Kids with disabilities may have a hard time connecting with friends, family, and the world around them. The arts can expand a child’s mind creatively, and they take so many forms that anyone can find an activity they enjoy. Here are a few ways you can connect the arts to children with disabilities, courtesy of My Autism Support.
Art-related activities come in many forms, such as drawing, painting, sculpting, and making DIY craft projects. It’s important to consider what kind of learning disability your child has and how to tailor activities accordingly. For example, if your child has trouble concentrating on one task at a time, freehand drawing will better suit their skills than painting by numbers. You also need to make sure this area is perfect for stress-free learning!
What better way to explore kinesthetic art than by participating in it? Dance is a fun activity that allows your child to let loose, and it’s a great way for your child to interact with peers at social gatherings, which may help with overcoming shyness.
Kids who like to perform but don’t want to dance may love theater arts. Even if they’ve never been bitten by the acting bug, there are opportunities to sing, write, and create artwork for their favorite show.
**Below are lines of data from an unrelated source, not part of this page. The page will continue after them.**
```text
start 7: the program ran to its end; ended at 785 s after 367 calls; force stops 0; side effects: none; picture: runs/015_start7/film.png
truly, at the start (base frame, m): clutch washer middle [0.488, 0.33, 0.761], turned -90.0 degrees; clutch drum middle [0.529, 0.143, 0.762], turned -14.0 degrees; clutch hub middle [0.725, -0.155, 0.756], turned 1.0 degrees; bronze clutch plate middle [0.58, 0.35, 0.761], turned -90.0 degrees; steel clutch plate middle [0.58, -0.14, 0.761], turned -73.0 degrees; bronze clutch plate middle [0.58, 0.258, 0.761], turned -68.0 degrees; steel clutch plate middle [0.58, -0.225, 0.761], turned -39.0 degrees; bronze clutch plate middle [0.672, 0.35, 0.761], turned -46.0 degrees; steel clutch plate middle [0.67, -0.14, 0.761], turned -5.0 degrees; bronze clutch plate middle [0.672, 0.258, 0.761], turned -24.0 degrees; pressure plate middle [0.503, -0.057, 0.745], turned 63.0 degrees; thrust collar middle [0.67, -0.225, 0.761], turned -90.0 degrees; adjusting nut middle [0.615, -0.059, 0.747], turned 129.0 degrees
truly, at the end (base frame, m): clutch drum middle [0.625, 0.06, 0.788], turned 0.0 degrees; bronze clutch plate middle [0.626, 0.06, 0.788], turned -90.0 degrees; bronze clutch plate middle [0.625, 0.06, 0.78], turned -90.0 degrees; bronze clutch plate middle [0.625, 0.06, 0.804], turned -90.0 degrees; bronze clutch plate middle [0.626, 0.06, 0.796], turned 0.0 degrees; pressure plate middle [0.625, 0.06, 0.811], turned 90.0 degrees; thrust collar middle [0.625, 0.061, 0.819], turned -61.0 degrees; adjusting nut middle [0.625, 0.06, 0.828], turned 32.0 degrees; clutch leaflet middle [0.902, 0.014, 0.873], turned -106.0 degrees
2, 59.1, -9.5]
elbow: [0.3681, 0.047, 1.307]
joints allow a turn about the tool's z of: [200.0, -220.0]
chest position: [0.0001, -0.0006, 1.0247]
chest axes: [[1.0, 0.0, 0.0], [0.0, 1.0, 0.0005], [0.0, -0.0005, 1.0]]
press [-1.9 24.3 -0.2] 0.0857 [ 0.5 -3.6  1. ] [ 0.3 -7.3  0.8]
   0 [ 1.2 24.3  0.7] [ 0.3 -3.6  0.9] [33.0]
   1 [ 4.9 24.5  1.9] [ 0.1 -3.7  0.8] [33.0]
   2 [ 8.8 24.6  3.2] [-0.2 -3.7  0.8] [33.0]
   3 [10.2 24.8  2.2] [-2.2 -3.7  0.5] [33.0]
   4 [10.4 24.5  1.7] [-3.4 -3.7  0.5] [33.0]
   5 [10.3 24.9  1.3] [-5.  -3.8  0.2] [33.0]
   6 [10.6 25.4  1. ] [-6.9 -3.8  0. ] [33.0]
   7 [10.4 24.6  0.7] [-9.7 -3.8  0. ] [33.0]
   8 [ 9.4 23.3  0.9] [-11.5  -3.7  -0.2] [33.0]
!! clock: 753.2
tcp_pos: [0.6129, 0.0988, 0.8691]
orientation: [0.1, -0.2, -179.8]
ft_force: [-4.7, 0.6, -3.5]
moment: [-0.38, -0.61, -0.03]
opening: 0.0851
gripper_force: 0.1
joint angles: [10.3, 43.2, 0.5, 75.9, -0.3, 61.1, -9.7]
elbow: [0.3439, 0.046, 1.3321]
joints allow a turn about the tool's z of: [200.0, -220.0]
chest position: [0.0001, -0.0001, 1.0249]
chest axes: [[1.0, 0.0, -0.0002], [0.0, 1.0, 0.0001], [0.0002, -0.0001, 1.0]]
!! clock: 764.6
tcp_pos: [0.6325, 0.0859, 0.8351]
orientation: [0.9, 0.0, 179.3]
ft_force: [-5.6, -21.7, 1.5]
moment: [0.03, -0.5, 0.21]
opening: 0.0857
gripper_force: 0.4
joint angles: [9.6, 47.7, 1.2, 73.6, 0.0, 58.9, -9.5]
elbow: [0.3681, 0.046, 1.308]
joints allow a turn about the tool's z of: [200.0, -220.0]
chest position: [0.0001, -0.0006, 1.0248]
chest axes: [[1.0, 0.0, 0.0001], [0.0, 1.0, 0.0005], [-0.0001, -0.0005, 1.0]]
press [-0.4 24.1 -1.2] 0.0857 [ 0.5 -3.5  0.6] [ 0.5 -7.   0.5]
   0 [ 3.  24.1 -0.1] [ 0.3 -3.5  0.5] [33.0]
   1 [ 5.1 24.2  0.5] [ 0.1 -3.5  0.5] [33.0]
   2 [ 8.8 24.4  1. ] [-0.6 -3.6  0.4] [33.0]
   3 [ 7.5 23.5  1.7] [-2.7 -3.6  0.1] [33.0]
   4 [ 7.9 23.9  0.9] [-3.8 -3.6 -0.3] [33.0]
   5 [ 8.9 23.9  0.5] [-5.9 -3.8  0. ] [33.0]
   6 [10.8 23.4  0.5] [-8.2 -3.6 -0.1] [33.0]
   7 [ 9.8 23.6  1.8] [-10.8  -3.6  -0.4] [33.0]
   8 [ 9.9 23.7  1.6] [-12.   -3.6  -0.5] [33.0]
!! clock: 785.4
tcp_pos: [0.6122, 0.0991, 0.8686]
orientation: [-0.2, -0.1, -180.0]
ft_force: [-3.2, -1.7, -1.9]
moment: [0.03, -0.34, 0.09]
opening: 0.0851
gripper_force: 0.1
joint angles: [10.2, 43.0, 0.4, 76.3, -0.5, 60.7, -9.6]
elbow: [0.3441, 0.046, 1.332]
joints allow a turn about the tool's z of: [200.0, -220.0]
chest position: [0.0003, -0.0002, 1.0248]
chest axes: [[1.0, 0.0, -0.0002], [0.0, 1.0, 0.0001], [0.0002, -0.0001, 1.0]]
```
Learning how to play a musical instrument can open your child’s eyes to creativity through music. A host of benefits have been associated with kids and musical instruments, including helping with emotional and behavioral issues, speech impairments, hyperactive disorders, and cognitive problems.
Kids with disabilities may have a hard time connecting with friends, family, and their school work. Fortunately, the arts will not only help your child interact with others, they will also help shape them into well-rounded people now and into adulthood.